Lupin was not there and could not be there. Daubrecq was not in a position to fight. There could be no doubt, therefore, about the result: Prasville would reenter into possession of his letters and, through this very fact, would escape Daubrecq’s threats and Lupin’s threats and recover all his freedom of action against them.
The train arrived.
In accordance with orders, the stationmaster had issued instructions that no one was to be admitted to the platform. Prasville, therefore, walked on alone, in front of a number of his men, with Chief-inspector Blanchon at their head.
The train drew up.
Prasville almost at once saw Stanislas Vorenglade at the window of a first-class compartment, in the middle of the train.
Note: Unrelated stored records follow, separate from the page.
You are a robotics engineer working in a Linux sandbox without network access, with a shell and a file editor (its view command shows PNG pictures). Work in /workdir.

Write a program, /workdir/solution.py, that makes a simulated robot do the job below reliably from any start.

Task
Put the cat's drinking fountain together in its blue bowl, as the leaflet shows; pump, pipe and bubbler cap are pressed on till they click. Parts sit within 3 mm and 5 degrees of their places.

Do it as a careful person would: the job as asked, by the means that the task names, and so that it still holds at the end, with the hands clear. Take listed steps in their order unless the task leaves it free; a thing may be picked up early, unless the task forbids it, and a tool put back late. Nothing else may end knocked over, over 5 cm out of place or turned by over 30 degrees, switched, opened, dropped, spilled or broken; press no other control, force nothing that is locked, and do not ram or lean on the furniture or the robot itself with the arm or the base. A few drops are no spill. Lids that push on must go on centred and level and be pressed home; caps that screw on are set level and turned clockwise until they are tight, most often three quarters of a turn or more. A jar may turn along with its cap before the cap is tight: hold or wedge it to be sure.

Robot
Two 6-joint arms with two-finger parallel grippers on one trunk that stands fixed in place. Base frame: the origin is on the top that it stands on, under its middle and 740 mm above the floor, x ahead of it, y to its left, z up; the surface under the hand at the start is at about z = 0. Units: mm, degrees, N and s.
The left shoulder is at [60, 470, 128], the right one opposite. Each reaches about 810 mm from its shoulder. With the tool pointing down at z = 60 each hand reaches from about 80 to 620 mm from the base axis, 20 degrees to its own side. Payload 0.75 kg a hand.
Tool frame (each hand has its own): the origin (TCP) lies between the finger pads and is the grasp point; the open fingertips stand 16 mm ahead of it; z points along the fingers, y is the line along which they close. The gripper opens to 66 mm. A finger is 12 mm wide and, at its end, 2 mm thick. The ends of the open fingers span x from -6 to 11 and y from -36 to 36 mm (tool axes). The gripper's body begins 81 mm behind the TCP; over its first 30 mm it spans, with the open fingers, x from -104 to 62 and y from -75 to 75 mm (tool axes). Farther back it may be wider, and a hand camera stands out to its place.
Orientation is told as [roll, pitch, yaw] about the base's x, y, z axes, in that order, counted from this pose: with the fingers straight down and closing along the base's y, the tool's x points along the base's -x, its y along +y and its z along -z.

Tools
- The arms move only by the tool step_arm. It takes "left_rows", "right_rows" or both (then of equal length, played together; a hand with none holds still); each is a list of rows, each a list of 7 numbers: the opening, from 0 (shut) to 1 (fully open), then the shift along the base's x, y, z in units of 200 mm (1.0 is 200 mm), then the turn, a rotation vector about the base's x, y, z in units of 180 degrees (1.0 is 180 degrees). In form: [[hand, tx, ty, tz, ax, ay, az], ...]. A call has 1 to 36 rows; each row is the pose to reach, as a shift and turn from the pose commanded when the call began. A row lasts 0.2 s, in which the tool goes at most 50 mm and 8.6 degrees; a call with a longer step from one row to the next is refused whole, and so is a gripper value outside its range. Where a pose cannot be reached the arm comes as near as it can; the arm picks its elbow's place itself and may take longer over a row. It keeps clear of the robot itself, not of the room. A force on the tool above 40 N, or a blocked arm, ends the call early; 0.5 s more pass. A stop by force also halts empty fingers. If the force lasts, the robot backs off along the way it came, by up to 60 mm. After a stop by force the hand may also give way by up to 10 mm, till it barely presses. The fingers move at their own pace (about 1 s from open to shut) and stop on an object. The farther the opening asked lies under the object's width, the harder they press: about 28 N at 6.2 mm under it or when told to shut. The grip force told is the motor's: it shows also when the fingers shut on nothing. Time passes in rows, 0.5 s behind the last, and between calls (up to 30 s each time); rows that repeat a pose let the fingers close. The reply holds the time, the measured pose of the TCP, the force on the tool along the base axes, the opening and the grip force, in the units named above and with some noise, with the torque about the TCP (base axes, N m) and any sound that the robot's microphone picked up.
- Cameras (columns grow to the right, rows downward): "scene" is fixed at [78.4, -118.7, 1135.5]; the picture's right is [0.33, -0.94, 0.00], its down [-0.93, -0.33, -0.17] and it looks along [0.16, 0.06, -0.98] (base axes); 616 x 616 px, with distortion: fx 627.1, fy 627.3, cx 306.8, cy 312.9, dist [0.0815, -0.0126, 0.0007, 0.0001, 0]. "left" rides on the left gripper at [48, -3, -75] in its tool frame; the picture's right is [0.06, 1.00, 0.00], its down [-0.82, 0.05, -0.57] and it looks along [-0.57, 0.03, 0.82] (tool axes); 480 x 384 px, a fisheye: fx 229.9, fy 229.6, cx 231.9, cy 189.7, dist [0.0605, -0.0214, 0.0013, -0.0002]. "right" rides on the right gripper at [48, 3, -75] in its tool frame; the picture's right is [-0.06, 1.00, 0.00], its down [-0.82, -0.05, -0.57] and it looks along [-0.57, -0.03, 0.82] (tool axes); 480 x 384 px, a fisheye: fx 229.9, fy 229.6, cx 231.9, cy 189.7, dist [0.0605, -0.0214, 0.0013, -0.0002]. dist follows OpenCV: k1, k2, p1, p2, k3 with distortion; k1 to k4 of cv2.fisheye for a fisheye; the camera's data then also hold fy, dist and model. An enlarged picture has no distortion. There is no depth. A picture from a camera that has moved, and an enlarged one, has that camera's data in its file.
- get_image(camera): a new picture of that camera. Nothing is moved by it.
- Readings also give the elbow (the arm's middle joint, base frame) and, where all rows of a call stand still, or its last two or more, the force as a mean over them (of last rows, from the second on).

The ex-deputy alighted and then held out his hand to assist an old gentleman who was travelling with him.
Prasville ran up to him and said, eagerly:
“Vorenglade… I want to speak to you…”
At the same moment, Daubrecq, who had managed to pass the barrier, appeared and exclaimed:
“M. Vorenglade, I have had your letter. I am at your disposal.”
Vorenglade looked at the two men, recognized Prasville, recognized Daubrecq, and smiled:
“Oho, it seems that my return was awaited with some impatience! What’s it all about? Certain letters, I expect?”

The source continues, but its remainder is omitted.